Searching for Exoplanets

Searching for Exoplanets

Searching for exoplanets among the stars is not an easy task. If you could use one phrase to sum up the problem it would be “dark plants and bright stars”. To explain this we look to our own solar system; our sun is 20 billion times brighter than even the largest planet, Jupiter. This is the same in other systems around the universe. The stars are too bright for us to see the planets that orbit them properly. Looking for exoplanets is like looking for a bug near an extremely bright light bulb; it is not easy.

Therefore, scientists must use indirect methods to locate exoplanets. The existence of these planets is captured indirectly, using observed data. Much like trying to catch a criminal with no real proof, and only circumstantial evidence.

There are two methods of indirect detection used:

  1. Radial Velocity Method (Doppler Spectroscopy)

(credit: NASA)

In our solar system, we like to think “the Earth revolves around the sun.” However, this is not exactly true. The sun’s gravity pulls on the Earth, and the Earth’s gravity actually pulls on the sun as well. This causes our sun and the Earth to revolve around a common center of gravity. However, because the sun is overwhelmingly heavier than the Earth, the common center of gravity for the two bodies is extremely close to the sun’s center. So much, in fact, that effectively “the Earth revolves around the sun.”

Exoplanets react with their host stars in the same way, where each planet and host star revolve around a common center of gravity. In other words, when a planet orbits a star, that star visibly “wobbles” a small amount. Using this type of indirect proof, if this “wobble” can be detected, there is a good chance a planet exists around the star.

Unfortunately for scientists trying to detect exoplanets, this “wobble” is extremely small. Earth is also so far away from these stars that visibly capturing any effects is difficult. To solve this, an idea was developed to detect any unusual patterns in distant star positions using the Doppler Effect.

The Doppler Effect is a phenomenon where waves (sound and light) appear to expand and contract as they become closer or farther away from an observer. For example, the sound of an ambulance siren changes as it comes toward a person and as it races away. This is how the Doppler Effect works.

If a star with an exoplanet appears to be wobbling, the wavelengths of light that reach the observer (Earth) will expand and contract as that star moves through space. If the expansions and contractions of these wavelengths can be observed, we know the star is periodically wobbling. This means that the observed star has some type of celestial body (an exoplanet) exerting gravitational forces upon it. This is an indirect method for discovering a planet’s existence, called the Radial Velocity Method, or Doppler Spectroscopy.

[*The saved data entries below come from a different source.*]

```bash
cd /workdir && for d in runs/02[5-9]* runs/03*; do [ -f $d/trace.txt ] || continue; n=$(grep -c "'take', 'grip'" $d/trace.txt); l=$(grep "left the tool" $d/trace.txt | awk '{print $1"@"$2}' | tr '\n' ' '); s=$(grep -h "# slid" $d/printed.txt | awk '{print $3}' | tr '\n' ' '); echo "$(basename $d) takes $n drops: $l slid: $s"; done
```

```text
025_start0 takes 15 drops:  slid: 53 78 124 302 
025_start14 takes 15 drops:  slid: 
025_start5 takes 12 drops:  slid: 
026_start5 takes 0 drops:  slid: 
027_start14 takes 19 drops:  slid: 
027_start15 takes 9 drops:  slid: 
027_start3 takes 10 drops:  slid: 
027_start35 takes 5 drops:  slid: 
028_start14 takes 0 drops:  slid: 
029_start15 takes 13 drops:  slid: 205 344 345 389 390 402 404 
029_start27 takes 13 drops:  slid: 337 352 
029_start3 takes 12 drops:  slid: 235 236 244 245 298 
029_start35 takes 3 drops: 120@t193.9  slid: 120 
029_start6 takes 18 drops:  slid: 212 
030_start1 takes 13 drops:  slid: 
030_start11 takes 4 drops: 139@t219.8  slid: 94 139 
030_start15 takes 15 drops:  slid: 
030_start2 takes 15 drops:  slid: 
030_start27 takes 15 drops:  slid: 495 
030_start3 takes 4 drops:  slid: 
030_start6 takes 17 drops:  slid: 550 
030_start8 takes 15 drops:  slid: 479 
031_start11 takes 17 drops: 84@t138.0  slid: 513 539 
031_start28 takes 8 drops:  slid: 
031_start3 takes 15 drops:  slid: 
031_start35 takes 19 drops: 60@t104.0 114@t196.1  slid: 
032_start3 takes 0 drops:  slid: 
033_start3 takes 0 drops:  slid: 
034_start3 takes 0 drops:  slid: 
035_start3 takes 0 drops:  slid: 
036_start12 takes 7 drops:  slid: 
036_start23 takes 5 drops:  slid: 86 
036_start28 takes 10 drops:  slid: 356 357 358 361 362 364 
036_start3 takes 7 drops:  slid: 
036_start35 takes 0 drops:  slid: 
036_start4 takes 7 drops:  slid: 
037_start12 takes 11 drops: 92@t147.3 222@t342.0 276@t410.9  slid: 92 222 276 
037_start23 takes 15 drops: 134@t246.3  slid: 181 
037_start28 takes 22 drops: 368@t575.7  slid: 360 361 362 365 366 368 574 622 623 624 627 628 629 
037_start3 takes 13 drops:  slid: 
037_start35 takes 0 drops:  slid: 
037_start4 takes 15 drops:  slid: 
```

Incidentally, because of a planet’s large gravitational force, the Doppler Effect is also very large. By observing the period of the expanding and contracting light wavelengths, the revolution cycle of the planet orbiting the star can be understood. By using the Radial Velocity Method, when new exoplanets are discovered, we also are able to predict their mass and orbit cycle.

  1. Transit Method

(credit: NASA)

An exoplanet’s orbit can also be directly detected when the planet crosses in front of its host star. The light that reaches Earth from the star dims slightly. This is similar to viewing a solar eclipse of our own sun from Earth, but a much smaller version.

Due to this small “solar eclipse,” the amount of light captured from the host star periodically decreases, which proves the existence of an orbiting planet. This method is called the transit method. By using the transit method, an exoplanet is not only discovered but additional information about the planet can also be calculated.

When observing a transit, the decrease in the change of light can determine the size of the planet. For example, if the amount of light from the host star darkens by 1%, we know the planet’s size is 1% that of its host star. In these cases, it is possible to presume the planet’s size when exoplanets are discovered using the transit method.

In addition, if a planet is discovered by the transit method and its speed is measured by radial velocity (1. Radial Velocity Method), we can assume the planet’s mass. Once the mass and size are both understood, the planet’s density can easily be calculated. In other words, by using these methods together, scientists can predict a lot about each planet they discover; whether it is rocky, has icebergs, is composed of gas, etc.

When using the transit method, light that reaches Earth from the host star may also pass through the planet’s atmosphere. By analyzing this light, the planet’s atmospheric composition can also be predicted.

Although this article doesn’t explain it in detail, in cases where the other side of the host star is hidden, using additional data (called a secondary eclipse), scientists can assume the planet’s surface temperature as well.

The transit method is an extremely powerful tool. Not only does it prove that exoplanets do in fact exist, but it can give us detailed characteristics about each individual planet that is examined.